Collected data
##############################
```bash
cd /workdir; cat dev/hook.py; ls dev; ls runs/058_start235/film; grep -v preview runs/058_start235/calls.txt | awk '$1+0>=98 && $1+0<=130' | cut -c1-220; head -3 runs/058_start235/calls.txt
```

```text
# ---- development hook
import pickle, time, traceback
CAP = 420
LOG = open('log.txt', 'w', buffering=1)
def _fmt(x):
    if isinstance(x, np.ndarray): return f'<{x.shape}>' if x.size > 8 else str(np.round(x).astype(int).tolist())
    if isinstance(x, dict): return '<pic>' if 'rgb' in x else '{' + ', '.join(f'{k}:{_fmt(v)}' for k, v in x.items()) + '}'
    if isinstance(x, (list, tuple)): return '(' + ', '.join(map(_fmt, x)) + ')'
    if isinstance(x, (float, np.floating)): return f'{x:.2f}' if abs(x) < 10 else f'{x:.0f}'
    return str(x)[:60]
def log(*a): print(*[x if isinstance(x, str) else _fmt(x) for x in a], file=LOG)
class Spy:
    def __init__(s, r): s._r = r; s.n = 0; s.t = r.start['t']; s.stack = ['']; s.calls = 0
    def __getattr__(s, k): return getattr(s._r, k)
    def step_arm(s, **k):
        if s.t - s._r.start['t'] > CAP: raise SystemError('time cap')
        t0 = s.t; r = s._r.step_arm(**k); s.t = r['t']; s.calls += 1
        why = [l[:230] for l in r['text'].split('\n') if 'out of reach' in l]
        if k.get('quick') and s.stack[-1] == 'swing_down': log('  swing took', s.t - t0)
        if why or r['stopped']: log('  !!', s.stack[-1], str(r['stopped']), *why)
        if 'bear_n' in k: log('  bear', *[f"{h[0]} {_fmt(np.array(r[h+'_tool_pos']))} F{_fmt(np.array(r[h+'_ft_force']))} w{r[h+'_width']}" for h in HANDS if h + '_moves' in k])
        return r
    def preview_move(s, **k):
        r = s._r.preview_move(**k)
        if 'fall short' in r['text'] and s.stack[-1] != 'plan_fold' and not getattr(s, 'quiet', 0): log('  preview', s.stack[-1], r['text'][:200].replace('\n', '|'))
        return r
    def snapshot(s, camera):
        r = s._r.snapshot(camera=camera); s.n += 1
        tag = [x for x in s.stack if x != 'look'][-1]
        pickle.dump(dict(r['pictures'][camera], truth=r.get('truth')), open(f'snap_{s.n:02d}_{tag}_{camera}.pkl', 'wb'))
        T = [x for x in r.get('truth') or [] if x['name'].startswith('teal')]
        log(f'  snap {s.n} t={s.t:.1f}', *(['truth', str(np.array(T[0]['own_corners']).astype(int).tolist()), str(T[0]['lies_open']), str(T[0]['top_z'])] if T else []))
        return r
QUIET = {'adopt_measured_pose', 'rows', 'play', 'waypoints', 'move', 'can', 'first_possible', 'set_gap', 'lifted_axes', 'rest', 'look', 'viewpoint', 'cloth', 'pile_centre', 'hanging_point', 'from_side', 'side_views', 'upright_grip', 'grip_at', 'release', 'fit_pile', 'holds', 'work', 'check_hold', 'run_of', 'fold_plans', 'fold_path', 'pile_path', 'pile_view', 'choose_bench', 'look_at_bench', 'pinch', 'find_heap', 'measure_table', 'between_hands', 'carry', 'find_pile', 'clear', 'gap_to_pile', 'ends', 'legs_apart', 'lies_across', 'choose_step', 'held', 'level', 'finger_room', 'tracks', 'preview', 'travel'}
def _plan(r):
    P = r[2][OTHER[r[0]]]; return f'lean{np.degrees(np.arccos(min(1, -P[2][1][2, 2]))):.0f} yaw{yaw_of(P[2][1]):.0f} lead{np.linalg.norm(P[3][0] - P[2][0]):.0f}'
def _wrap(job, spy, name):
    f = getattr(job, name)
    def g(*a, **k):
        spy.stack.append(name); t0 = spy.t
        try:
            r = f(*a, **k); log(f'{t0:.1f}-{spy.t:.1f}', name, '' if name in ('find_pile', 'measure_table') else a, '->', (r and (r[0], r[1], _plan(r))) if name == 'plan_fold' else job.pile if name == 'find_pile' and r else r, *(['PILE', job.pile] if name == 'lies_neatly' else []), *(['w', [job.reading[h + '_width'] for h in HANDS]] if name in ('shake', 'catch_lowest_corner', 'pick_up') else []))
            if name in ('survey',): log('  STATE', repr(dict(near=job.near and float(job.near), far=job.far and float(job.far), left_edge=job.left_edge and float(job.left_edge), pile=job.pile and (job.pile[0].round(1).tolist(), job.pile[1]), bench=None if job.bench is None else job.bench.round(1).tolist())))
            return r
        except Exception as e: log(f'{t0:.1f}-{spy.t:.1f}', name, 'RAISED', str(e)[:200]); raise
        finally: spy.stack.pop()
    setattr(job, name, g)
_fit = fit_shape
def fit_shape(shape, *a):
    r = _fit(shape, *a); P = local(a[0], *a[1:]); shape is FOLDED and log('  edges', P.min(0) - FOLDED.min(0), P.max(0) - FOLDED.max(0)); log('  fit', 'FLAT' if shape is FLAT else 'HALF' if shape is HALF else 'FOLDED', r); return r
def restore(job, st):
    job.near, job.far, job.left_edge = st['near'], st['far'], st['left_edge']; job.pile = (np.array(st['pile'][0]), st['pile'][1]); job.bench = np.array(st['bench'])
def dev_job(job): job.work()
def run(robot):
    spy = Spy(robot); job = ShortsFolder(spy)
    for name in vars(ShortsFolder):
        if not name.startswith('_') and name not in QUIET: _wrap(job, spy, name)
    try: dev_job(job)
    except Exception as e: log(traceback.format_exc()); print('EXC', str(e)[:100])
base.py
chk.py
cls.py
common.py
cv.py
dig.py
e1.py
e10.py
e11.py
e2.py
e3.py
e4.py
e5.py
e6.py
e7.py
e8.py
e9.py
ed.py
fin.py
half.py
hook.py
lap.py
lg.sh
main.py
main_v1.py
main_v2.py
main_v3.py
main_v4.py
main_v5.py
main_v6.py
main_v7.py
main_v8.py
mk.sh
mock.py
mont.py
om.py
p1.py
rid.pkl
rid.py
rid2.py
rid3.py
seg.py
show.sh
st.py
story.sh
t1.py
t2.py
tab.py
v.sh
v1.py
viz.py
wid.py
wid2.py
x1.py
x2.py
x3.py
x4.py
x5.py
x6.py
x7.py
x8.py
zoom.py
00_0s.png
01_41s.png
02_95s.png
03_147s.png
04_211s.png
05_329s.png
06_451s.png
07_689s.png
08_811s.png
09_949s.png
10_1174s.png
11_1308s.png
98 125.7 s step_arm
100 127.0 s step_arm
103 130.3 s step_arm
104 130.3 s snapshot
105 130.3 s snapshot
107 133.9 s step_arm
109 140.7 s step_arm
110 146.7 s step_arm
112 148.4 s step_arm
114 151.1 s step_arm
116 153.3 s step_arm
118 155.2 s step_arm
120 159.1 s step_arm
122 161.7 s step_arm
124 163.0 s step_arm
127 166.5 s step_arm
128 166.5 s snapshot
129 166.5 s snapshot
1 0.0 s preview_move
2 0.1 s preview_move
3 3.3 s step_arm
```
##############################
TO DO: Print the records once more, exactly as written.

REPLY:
```bash
cd /workdir; cat dev/hook.py; ls dev; ls runs/058_start235/film; grep -v preview runs/058_start235/calls.txt | awk '$1+0>=98 && $1+0<=130' | cut -c1-220; head -3 runs/058_start235/calls.txt
```

```text
# ---- development hook
import pickle, time, traceback
CAP = 420
LOG = open('log.txt', 'w', buffering=1)
def _fmt(x):
    if isinstance(x, np.ndarray): return f'<{x.shape}>' if x.size > 8 else str(np.round(x).astype(int).tolist())
    if isinstance(x, dict): return '<pic>' if 'rgb' in x else '{' + ', '.join(f'{k}:{_fmt(v)}' for k, v in x.items()) + '}'
    if isinstance(x, (list, tuple)): return '(' + ', '.join(map(_fmt, x)) + ')'
    if isinstance(x, (float, np.floating)): return f'{x:.2f}' if abs(x) < 10 else f'{x:.0f}'
    return str(x)[:60]
def log(*a): print(*[x if isinstance(x, str) else _fmt(x) for x in a], file=LOG)
class Spy:
    def __init__(s, r): s._r = r; s.n = 0; s.t = r.start['t']; s.stack = ['']; s.calls = 0
    def __getattr__(s, k): return getattr(s._r, k)
    def step_arm(s, **k):
        if s.t - s._r.start['t'] > CAP: raise SystemError('time cap')
        t0 = s.t; r = s._r.step_arm(**k); s.t = r['t']; s.calls += 1
        why = [l[:230] for l in r['text'].split('\n') if 'out of reach' in l]
        if k.get('quick') and s.stack[-1] == 'swing_down': log('  swing took', s.t - t0)
        if why or r['stopped']: log('  !!', s.stack[-1], str(r['stopped']), *why)
        if 'bear_n' in k: log('  bear', *[f"{h[0]} {_fmt(np.array(r[h+'_tool_pos']))} F{_fmt(np.array(r[h+'_ft_force']))} w{r[h+'_width']}" for h in HANDS if h + '_moves' in k])
        return r
    def preview_move(s, **k):
        r = s._r.preview_move(**k)
        if 'fall short' in r['text'] and s.stack[-1] != 'plan_fold' and not getattr(s, 'quiet', 0): log('  preview', s.stack[-1], r['text'][:200].replace('\n', '|'))
        return r
    def snapshot(s, camera):
        r = s._r.snapshot(camera=camera); s.n += 1
        tag = [x for x in s.stack if x != 'look'][-1]
        pickle.dump(dict(r['pictures'][camera], truth=r.get('truth')), open(f'snap_{s.n:02d}_{tag}_{camera}.pkl', 'wb'))
        T = [x for x in r.get('truth') or [] if x['name'].startswith('teal')]
        log(f'  snap {s.n} t={s.t:.1f}', *(['truth', str(np.array(T[0]['own_corners']).astype(int).tolist()), str(T[0]['lies_open']), str(T[0]['top_z'])] if T else []))
        return r
QUIET = {'adopt_measured_pose', 'rows', 'play', 'waypoints', 'move', 'can', 'first_possible', 'set_gap', 'lifted_axes', 'rest', 'look', 'viewpoint', 'cloth', 'pile_centre', 'hanging_point', 'from_side', 'side_views', 'upright_grip', 'grip_at', 'release', 'fit_pile', 'holds', 'work', 'check_hold', 'run_of', 'fold_plans', 'fold_path', 'pile_path', 'pile_view', 'choose_bench', 'look_at_bench', 'pinch', 'find_heap', 'measure_table', 'between_hands', 'carry', 'find_pile', 'clear', 'gap_to_pile', 'ends', 'legs_apart', 'lies_across', 'choose_step', 'held', 'level', 'finger_room', 'tracks', 'preview', 'travel'}
def _plan(r):
    P = r[2][OTHER[r[0]]]; return f'lean{np.degrees(np.arccos(min(1, -P[2][1][2, 2]))):.0f} yaw{yaw_of(P[2][1]):.0f} lead{np.linalg.norm(P[3][0] - P[2][0]):.0f}'
def _wrap(job, spy, name):
    f = getattr(job, name)
    def g(*a, **k):
        spy.stack.append(name); t0 = spy.t
        try:
            r = f(*a, **k); log(f'{t0:.1f}-{spy.t:.1f}', name, '' if name in ('find_pile', 'measure_table') else a, '->', (r and (r[0], r[1], _plan(r))) if name == 'plan_fold' else job.pile if name == 'find_pile' and r else r, *(['PILE', job.pile] if name == 'lies_neatly' else []), *(['w', [job.reading[h + '_width'] for h in HANDS]] if name in ('shake', 'catch_lowest_corner', 'pick_up') else []))
            if name in ('survey',): log('  STATE', repr(dict(near=job.near and float(job.near), far=job.far and float(job.far), left_edge=job.left_edge and float(job.left_edge), pile=job.pile and (job.pile[0].round(1).tolist(), job.pile[1]), bench=None if job.bench is None else job.bench.round(1).tolist())))
            return r
        except Exception as e: log(f'{t0:.1f}-{spy.t:.1f}', name, 'RAISED', str(e)[:200]); raise
        finally: spy.stack.pop()
    setattr(job, name, g)
_fit = fit_shape
def fit_shape(shape, *a):
    r = _fit(shape, *a); P = local(a[0], *a[1:]); shape is FOLDED and log('  edges', P.min(0) - FOLDED.min(0), P.max(0) - FOLDED.max(0)); log('  fit', 'FLAT' if shape is FLAT else 'HALF' if shape is HALF else 'FOLDED', r); return r
def restore(job, st):
    job.near, job.far, job.left_edge = st['near'], st['far'], st['left_edge']; job.pile = (np.array(st['pile'][0]), st['pile'][1]); job.bench = np.array(st['bench'])
def dev_job(job): job.work()
def run(robot):
    spy = Spy(robot); job = ShortsFolder(spy)
    for name in vars(ShortsFolder):
        if not name.startswith('_') and name not in QUIET: _wrap(job, spy, name)
    try: dev_job(job)
    except Exception as e: log(traceback.format_exc()); print('EXC', str(e)[:100])
base.py
chk.py
cls.py
common.py
cv.py
dig.py
e1.py
e10.py
e11.py
e2.py
e3.py
e4.py
e5.py
e6.py
e7.py
e8.py
e9.py
ed.py
fin.py
half.py
hook.py
lap.py
lg.sh
main.py
main_v1.py
main_v2.py
main_v3.py
main_v4.py
main_v5.py
main_v6.py
main_v7.py
main_v8.py
mk.sh
mock.py
mont.py
om.py
p1.py
rid.pkl
rid.py
rid2.py
rid3.py
seg.py
show.sh
st.py
story.sh
t1.py
t2.py
tab.py
v.sh
v1.py
viz.py
wid.py
wid2.py
x1.py
x2.py
x3.py
x4.py
x5.py
x6.py
x7.py
x8.py
zoom.py
00_0s.png
01_41s.png
02_95s.png
03_147s.png
04_211s.png
05_329s.png
06_451s.png
07_689s.png
08_811s.png
09_949s.png
10_1174s.png
11_1308s.png
98 125.7 s step_arm
100 127.0 s step_arm
103 130.3 s step_arm
104 130.3 s snapshot
105 130.3 s snapshot
107 133.9 s step_arm
109 140.7 s step_arm
110 146.7 s step_arm
112 148.4 s step_arm
114 151.1 s step_arm
116 153.3 s step_arm
118 155.2 s step_arm
120 159.1 s step_arm
122 161.7 s step_arm
124 163.0 s step_arm
127 166.5 s step_arm
128 166.5 s snapshot
129 166.5 s snapshot
1 0.0 s preview_move
2 0.1 s preview_move
3 3.3 s step_arm
```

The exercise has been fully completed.